10 nm: Samsung Is Shipping

Update 5/12: Samsung informed us that its press release from October, 2016, compares characteristics of the 10LPE manufacturing technology with those of the 14LPE, not 14LPP. The text and table have been updated accordingly.

Samsung said it had started to make SoCs using its 10LPE fabrication technology last October, which is something we already knew. This manufacturing process allowed the company to make its chips 30% smaller compared to ICs made using its 14LPE process as well as reducing power consumption by 40% (at the same frequency and complexity) or increase their frequency by 27% (at the same power and complexity). So far, Samsung has processed over 70 thousand wafers using its 10LPE technology, which can give an idea about Samsung’s 10 nm production capacities (considering that the whole 10 nm production cycle is greater than the 90 days we saw with previous-gen FinFET processes). At the same time, keep in mind that Samsung does not have many 10 nm designs to manufacture right now: we know only of the company’s own Exynos 9 Octa 8895 as well as Qualcomm’s Snapdragon 835 seen in the Samsung Galaxy S8.

Advertised PPA Improvements of New Process Technologies
Data announced by companies during conference calls, press briefings and in press releases
  GF Samsung
7nm DUV
vs 14LPP
14LPP
vs 28LPP
10LPE
vs 14LPE
10LPE
vs 14LPP
10LPP
vs 10LPE
10LPU
vs
10LPE
Power >60% 60% 40% 30% ~15% ?
Performance >30% 40% 27% >10% ~10% ?
Area Reduction >50% 50% 30% 30% none ?

In addition to its production milestone, Samsung also confirmed plans to start mass production of chips using its second-generation 10 nm manufacturing process called 10LPP (10 nm low-power plus) by the end of 2017 as well as its third-generation 10 nm technology called 10LPU by the end of 2018. Samsung said last year that the 10LPP is going to enable a ~10% performance increase (at the same power and at the same complexity) versus the 10LPE, but we know absolutely nothing about the 10LPU. It is logical to assume that the 10LPU will bring certain PPA-related (performance, power, area) improvements, but it is not clear how Samsung plans to achieve them and which one of the three will be the focus for improvements. As it appears, just like Intel, Samsung has ended up with three generations of 14 nm fabrication processes and is going to end up with three generations of 10 nm manufacturing technologies. It is noteworthy that Samsung itself does not use its 14LPC (low-power compact) for its leading edge SoCs, which may suggest that the 10LPU is also not aimed at this segment of the market. In fact, it is highly likely that the 10LPU will target ultra-small and ultra-low-power ICs for various emerging devices, but Samsung yet has to confirm that.

10nm: TSMC Is Steady

As for TSMC, its 10 nm process technology (CLN10FF) is now qualified for production at the company’s GigaFabs 12 and 15, where high-volume ramp is expected to start in H2 2017. Production capacity of these two fabs is hundreds of thousands wafer starts per quarter and TSMC plans to ship 400 thousand wafers processed using its 10 nm manufacturing tech this year. Considering the long production cycles for FinFET-based technologies, it is about time for TSMC to start ramping up 10 nm so to be able to supply enough chips to its main customer in time. Apple is expected to launch its new iPhone products in September or October and needs to get SoCs couple of months before the launch.

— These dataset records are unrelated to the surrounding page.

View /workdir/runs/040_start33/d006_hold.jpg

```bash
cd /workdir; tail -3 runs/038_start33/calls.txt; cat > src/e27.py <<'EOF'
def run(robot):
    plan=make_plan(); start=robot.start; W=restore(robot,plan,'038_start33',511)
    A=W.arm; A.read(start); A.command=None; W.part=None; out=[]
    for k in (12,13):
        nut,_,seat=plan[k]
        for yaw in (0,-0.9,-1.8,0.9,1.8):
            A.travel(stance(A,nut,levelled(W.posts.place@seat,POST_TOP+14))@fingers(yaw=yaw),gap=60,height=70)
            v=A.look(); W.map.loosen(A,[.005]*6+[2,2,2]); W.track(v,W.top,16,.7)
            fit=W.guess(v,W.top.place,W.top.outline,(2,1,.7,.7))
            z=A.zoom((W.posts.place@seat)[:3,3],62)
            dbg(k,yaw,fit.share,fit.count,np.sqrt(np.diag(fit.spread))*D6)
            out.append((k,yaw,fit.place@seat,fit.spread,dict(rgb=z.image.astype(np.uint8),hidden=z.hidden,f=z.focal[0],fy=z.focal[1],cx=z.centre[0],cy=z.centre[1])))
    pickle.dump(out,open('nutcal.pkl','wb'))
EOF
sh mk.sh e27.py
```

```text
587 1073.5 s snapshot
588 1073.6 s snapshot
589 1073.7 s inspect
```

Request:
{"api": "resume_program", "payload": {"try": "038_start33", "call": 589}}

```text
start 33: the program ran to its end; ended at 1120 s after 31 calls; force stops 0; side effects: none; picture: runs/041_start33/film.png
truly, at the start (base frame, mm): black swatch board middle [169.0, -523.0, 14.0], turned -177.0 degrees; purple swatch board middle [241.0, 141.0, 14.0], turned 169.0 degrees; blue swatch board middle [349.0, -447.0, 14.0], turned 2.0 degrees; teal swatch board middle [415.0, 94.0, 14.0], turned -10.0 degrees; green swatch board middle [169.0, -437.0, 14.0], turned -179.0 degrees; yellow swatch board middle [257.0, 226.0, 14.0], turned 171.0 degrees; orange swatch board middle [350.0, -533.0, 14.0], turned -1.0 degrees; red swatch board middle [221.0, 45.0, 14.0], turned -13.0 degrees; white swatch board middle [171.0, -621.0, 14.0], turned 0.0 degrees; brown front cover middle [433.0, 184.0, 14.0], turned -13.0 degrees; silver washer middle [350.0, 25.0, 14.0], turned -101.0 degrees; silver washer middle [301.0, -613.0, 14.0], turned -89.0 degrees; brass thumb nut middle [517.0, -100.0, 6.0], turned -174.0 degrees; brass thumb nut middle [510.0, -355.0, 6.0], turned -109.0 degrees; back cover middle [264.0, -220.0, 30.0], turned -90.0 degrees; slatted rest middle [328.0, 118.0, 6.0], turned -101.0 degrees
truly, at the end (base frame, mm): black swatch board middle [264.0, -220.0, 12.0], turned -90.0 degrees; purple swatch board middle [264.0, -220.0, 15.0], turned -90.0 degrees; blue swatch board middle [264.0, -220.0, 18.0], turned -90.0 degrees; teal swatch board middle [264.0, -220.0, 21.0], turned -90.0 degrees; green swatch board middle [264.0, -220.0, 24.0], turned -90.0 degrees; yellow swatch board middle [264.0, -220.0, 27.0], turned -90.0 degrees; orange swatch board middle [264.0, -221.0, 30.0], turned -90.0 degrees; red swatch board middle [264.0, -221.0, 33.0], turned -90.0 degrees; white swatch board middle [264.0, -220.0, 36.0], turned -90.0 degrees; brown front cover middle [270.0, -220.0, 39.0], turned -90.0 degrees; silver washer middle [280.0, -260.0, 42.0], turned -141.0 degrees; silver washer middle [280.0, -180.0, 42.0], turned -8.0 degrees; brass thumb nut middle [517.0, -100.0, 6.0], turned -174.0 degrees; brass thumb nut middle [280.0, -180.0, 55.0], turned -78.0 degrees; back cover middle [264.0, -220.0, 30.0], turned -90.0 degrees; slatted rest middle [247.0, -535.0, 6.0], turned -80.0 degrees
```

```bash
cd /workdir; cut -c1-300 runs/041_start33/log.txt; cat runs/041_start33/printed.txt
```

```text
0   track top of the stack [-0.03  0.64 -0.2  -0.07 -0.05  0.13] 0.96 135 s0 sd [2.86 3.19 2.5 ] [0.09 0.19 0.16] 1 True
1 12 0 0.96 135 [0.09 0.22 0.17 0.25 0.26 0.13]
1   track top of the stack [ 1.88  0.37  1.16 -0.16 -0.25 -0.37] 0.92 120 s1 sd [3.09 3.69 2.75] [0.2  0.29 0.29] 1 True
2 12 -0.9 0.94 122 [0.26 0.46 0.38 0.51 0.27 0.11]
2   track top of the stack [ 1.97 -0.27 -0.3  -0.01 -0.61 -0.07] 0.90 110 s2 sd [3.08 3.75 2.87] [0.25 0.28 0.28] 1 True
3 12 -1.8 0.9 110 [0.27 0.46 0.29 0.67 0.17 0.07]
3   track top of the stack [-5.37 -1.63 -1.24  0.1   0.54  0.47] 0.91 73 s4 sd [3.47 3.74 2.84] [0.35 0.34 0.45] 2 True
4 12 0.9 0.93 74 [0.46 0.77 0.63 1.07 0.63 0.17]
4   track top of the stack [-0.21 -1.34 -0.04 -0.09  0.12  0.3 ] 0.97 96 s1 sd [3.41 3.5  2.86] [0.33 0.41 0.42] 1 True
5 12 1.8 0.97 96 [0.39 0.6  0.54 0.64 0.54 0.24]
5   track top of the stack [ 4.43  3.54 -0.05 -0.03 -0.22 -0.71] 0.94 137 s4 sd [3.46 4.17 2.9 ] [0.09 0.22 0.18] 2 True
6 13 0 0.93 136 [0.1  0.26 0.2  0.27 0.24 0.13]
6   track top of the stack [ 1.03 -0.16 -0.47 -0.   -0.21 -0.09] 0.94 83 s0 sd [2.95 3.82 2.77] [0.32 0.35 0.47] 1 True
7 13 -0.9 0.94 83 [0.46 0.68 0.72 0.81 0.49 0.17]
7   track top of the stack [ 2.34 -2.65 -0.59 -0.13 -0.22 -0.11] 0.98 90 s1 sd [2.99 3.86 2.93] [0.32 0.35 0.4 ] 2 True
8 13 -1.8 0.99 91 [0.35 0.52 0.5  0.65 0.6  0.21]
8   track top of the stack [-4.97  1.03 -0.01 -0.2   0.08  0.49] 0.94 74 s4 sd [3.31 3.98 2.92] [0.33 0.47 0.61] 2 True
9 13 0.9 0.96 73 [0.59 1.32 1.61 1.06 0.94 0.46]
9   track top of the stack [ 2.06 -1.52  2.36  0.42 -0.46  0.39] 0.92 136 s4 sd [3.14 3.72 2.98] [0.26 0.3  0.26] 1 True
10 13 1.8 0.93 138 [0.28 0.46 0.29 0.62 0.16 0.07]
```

Advertised PPA Improvements of New Process Technologies
Data announced by companies during conference calls, press briefings and in press releases
  TSMC
16FF+
vs
28HPM
16FF+
vs
20SOC
10FF
vs
16FF+
7FF
vs
16FF+
7FF
vs
10FF
Power 70% 60% 40% 60% <40%
Performance 65% 40% 20% 30% ?
Area Reduction ~50% none >50% 70% >37%

PPA advantages of TSMC’s CLN10FF over its CLN16FF+ (second-gen 16 nm) have been discussed already and they are significant for developers of mobile SoCs (but not that significant for makers of other ICs): a ~50% higher transistor density, a 20% performance improvement at the same power and complexity or a 40% lower power consumption at the same frequency and complexity. Unlike Samsung, TSMC does not seem to plan multiple generations of 10 nm and will go straight to 7 nm next year. 7nm is currently very popular among chip designers, indicating a future major milestone. However, in addition to the CLN7FF, the company will also offer several other manufacturing technologies for ultra-small and ultra-low-power applications.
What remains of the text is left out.